One of many villains: Parasitic worms Credit: CNRI/Photo Researchers, Inc.

In the controlled confines of a laboratory, researchers can study the impact of a single pathogen on a single outcome. In the real world, things are messier; research subjects may be infected with a host of bacteria, viruses and parasites, all of which interact with the immune system and may also interact with each other. This fall, the European Commission will launch a massive project involving at least 12,000 human subjects in six countries to investigate whether helminths—parasitic worms that infect roughly 2 billion people worldwide—influence how the immune system responds to the 'big three'—HIV, malaria and tuberculosis.

Helminths, the cause of several of the so-called 'neglected infectious diseases' that afflict mainly poor countries, include intestinal parasites such as roundworms, whipworms and hookworms, as well as worms that cause river blindness and elephantiasis which is characterized by swollen limbs. Because the regions with the highest burden of HIV, malaria and tuberculosis are the same regions where worm infections occur, scientists estimate that tens of millions of individuals are co-infected. Investigations looking at the impact of worm co-infections began more than a decade ago. “There are enough preliminary data to suggest that worms really do have a substantial impact on many of these diseases,” says Judd Walson, a physician and global health expert at the University of Washington in Seattle who is not involved in the project. Previous studies, however, have been marred by small numbers and other methodological problems. So, many questions remain.

The new project—Infectious Diseases Europe Africa, or IDEA—will be the largest exploration of these questions to date, involving 20 universities, hospitals and other research organizations on both continents. It aims to understand how worm infections affect the host's immune system and whether those effects, in turn, influence susceptibility to new diseases, disease progression, disease severity and response to treatment. According to Giuseppe Pantaleo, a researcher at the University of Lausanne in Switzerland and IDEA's coordinator, the 10.5 million ($15.5 million), five-year project will be able to overcome many of the shortcomings that have plagued previous studies. (Two other projects receiving funding from the European Commission, dubbed EPIAF and TheSchistovac, will explore vaccine candidates against the parasitic diseases schistosomiasis and onchocerciasis, respectively.)

IDEA will use existing study subjects from cohorts in Gabon, Uganda, Tanzania, Nigeria, Italy and the UK. In addition to several observational studies, the researchers will conduct at least five clinical trials to look at the effects of antiworm medications on HIV, malaria and tuberculosis. Pantaleo, who also serves as executive director of the Swiss Vaccine Research Institute, says the studies should be well controlled and large enough to provide “clear answers.” The researchers also plan to collect vast quantities of immunological data and analyze it using sophisticated techniques.

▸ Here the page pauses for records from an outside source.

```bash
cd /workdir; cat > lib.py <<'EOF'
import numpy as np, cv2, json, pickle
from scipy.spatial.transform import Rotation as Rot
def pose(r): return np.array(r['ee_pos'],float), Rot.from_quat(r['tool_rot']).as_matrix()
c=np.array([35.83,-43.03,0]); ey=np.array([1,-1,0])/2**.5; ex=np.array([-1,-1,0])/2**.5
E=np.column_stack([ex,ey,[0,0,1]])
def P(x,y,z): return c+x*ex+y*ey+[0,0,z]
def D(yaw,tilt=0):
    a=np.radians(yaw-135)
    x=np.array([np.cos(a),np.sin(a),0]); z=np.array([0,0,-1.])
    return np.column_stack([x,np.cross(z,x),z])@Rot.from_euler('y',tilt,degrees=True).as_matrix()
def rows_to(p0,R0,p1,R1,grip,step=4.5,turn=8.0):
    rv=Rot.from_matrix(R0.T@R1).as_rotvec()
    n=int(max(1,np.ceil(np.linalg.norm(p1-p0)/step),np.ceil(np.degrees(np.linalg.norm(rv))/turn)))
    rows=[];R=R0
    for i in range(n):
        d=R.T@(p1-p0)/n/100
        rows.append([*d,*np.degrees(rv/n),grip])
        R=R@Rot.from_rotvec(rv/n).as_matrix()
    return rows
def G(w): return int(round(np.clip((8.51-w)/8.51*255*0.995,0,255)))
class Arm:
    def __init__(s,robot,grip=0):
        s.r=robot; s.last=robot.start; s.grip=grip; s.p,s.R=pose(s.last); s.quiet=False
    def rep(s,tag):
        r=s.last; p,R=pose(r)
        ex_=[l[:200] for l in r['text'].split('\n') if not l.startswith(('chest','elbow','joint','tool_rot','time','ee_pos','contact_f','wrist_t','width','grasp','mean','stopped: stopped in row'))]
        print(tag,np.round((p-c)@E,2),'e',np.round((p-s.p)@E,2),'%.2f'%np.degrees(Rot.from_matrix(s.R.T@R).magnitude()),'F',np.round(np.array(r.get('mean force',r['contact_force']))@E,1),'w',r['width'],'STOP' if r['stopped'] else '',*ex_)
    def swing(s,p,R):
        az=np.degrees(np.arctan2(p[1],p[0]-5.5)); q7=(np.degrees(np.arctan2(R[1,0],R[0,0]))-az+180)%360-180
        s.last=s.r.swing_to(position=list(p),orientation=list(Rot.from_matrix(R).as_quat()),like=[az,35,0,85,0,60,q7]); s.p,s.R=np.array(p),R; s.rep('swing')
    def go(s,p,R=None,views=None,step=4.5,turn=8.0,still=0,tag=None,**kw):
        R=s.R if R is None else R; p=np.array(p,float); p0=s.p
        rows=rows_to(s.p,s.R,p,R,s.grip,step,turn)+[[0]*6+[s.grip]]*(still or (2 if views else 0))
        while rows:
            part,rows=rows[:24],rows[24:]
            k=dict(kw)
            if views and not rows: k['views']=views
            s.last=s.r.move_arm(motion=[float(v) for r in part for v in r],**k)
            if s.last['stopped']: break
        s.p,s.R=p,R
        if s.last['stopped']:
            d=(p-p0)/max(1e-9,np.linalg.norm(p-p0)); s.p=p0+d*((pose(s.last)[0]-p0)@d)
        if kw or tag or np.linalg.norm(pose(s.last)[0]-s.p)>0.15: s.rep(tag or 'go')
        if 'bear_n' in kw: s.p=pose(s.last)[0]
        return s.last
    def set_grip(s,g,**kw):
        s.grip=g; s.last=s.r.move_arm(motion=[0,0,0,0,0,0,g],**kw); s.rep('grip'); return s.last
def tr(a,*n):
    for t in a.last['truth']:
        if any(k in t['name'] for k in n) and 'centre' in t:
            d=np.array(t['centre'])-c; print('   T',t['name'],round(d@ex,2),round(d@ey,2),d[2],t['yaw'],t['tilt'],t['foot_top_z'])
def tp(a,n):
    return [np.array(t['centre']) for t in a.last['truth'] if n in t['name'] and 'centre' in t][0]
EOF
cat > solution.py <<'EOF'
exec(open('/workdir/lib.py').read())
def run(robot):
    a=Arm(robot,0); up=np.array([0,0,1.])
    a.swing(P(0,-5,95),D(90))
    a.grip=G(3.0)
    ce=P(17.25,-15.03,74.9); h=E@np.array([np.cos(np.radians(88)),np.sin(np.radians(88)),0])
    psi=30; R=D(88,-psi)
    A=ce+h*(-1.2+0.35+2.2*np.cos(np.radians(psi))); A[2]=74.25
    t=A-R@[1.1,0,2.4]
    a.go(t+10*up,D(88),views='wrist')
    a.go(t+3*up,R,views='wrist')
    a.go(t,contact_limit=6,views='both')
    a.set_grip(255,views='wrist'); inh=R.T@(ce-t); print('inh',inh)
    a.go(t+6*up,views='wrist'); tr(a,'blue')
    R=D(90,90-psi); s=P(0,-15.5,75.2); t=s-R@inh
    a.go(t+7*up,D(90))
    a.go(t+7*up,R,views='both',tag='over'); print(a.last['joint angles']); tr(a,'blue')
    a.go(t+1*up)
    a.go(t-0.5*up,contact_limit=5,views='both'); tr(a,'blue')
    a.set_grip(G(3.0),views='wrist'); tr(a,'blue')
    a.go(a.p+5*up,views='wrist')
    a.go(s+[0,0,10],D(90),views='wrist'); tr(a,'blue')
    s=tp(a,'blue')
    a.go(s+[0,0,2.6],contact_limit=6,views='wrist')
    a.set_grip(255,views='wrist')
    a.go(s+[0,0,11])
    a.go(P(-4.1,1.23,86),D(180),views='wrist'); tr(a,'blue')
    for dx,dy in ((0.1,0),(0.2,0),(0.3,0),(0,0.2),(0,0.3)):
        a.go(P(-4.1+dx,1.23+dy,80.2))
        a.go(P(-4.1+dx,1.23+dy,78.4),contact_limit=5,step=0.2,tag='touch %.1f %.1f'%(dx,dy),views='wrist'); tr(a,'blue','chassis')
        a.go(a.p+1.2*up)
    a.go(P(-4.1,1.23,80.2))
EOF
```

Previous research has suggested that worm infections might inhibit the body's ability to respond to other infections by influencing the immune system. These parasitic hitchhikers tend to raise a strong 'T helper type 2' (TH2) immune response, which sparks production of antibodies. But the TH2 response also generates chemical signals that suppress the TH1 immune response, the response needed to control HIV, malaria and tuberculosis, Pantaleo says. But the process isn't completely understood. “We hope to fill some of the gaps in our immunological understanding of worm infections, on one hand, and co-infection, on the other hand,” says Ole Olesen, who manages the European Commission's portfolio of research projects on neglected infectious diseases, including IDEA.

Immunological data will help researchers develop vaccines against worm diseases, but the findings will also have implications for health agencies on the ground. If deworming improves an individual's response to tuberculosis medication, for example, health officials might consider offering worm medications before they treat for tuberculosis. IDEA may also shed light on whether deworming makes individuals less susceptible to HIV, malaria or tuberculosis or improves their natural immune response. “I think this project will offer both the numbers and, hopefully, the quality study design to really address some of these issues,” Walson says.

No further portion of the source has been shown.